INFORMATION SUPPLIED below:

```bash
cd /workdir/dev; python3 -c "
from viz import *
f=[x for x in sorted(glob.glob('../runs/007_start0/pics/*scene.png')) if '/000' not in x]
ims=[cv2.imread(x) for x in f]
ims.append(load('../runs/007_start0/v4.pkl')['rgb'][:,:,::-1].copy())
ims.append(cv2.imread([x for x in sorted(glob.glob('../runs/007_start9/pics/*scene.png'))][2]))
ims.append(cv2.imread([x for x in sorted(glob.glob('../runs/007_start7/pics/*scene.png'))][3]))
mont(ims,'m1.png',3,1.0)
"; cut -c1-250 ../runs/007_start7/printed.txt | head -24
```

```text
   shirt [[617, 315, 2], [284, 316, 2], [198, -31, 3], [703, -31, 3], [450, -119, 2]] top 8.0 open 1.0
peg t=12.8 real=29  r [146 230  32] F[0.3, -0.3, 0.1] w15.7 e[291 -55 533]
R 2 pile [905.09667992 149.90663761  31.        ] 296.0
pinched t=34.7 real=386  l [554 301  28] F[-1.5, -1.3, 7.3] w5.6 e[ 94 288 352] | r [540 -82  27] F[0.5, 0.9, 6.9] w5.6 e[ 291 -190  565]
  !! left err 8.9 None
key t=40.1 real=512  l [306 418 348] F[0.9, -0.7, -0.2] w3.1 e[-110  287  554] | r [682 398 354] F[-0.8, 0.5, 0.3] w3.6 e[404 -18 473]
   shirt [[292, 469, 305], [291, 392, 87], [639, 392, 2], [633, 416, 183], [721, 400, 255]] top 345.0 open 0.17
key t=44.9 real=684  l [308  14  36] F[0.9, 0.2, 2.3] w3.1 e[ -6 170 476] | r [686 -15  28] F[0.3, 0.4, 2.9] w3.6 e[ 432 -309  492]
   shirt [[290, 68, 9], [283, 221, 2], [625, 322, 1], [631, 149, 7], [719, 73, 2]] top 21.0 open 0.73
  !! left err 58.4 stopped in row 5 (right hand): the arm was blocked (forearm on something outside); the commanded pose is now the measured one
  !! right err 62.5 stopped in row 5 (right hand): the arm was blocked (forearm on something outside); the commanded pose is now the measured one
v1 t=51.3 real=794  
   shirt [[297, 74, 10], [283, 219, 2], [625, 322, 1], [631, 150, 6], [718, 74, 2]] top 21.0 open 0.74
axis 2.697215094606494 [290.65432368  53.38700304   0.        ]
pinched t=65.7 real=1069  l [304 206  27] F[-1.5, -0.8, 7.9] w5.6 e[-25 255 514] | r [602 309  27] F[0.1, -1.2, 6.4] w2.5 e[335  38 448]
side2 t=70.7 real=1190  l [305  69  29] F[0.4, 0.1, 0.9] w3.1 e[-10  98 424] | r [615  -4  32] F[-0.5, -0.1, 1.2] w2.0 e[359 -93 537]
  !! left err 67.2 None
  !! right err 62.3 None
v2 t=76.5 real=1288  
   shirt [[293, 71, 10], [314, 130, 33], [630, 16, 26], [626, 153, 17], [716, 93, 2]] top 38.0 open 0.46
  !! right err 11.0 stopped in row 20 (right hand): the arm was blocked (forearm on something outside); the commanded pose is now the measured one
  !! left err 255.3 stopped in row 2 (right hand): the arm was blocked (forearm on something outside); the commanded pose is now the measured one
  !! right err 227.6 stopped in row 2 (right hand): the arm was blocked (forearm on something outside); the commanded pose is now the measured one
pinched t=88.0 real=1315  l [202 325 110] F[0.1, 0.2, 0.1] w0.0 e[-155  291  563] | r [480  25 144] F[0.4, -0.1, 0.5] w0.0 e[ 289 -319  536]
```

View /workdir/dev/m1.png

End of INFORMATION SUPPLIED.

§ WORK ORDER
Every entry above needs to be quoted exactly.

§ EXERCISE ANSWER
```bash
cd /workdir/dev; python3 -c "
from viz import *
f=[x for x in sorted(glob.glob('../runs/007_start0/pics/*scene.png')) if '/000' not in x]
ims=[cv2.imread(x) for x in f]
ims.append(load('../runs/007_start0/v4.pkl')['rgb'][:,:,::-1].copy())
ims.append(cv2.imread([x for x in sorted(glob.glob('../runs/007_start9/pics/*scene.png'))][2]))
ims.append(cv2.imread([x for x in sorted(glob.glob('../runs/007_start7/pics/*scene.png'))][3]))
mont(ims,'m1.png',3,1.0)
"; cut -c1-250 ../runs/007_start7/printed.txt | head -24
```

```text
   shirt [[617, 315, 2], [284, 316, 2], [198, -31, 3], [703, -31, 3], [450, -119, 2]] top 8.0 open 1.0
peg t=12.8 real=29  r [146 230  32] F[0.3, -0.3, 0.1] w15.7 e[291 -55 533]
R 2 pile [905.09667992 149.90663761  31.        ] 296.0
pinched t=34.7 real=386  l [554 301  28] F[-1.5, -1.3, 7.3] w5.6 e[ 94 288 352] | r [540 -82  27] F[0.5, 0.9, 6.9] w5.6 e[ 291 -190  565]
  !! left err 8.9 None
key t=40.1 real=512  l [306 418 348] F[0.9, -0.7, -0.2] w3.1 e[-110  287  554] | r [682 398 354] F[-0.8, 0.5, 0.3] w3.6 e[404 -18 473]
   shirt [[292, 469, 305], [291, 392, 87], [639, 392, 2], [633, 416, 183], [721, 400, 255]] top 345.0 open 0.17
key t=44.9 real=684  l [308  14  36] F[0.9, 0.2, 2.3] w3.1 e[ -6 170 476] | r [686 -15  28] F[0.3, 0.4, 2.9] w3.6 e[ 432 -309  492]
   shirt [[290, 68, 9], [283, 221, 2], [625, 322, 1], [631, 149, 7], [719, 73, 2]] top 21.0 open 0.73
  !! left err 58.4 stopped in row 5 (right hand): the arm was blocked (forearm on something outside); the commanded pose is now the measured one
  !! right err 62.5 stopped in row 5 (right hand): the arm was blocked (forearm on something outside); the commanded pose is now the measured one
v1 t=51.3 real=794  
   shirt [[297, 74, 10], [283, 219, 2], [625, 322, 1], [631, 150, 6], [718, 74, 2]] top 21.0 open 0.74
axis 2.697215094606494 [290.65432368  53.38700304   0.        ]
pinched t=65.7 real=1069  l [304 206  27] F[-1.5, -0.8, 7.9] w5.6 e[-25 255 514] | r [602 309  27] F[0.1, -1.2, 6.4] w2.5 e[335  38 448]
side2 t=70.7 real=1190  l [305  69  29] F[0.4, 0.1, 0.9] w3.1 e[-10  98 424] | r [615  -4  32] F[-0.5, -0.1, 1.2] w2.0 e[359 -93 537]
  !! left err 67.2 None
  !! right err 62.3 None
v2 t=76.5 real=1288  
   shirt [[293, 71, 10], [314, 130, 33], [630, 16, 26], [626, 153, 17], [716, 93, 2]] top 38.0 open 0.46
  !! right err 11.0 stopped in row 20 (right hand): the arm was blocked (forearm on something outside); the commanded pose is now the measured one
  !! left err 255.3 stopped in row 2 (right hand): the arm was blocked (forearm on something outside); the commanded pose is now the measured one
  !! right err 227.6 stopped in row 2 (right hand): the arm was blocked (forearm on something outside); the commanded pose is now the measured one
pinched t=88.0 real=1315  l [202 325 110] F[0.1, 0.2, 0.1] w0.0 e[-155  291  563] | r [480  25 144] F[0.4, -0.1, 0.5] w0.0 e[ 289 -319  536]
```

View /workdir/dev/m1.png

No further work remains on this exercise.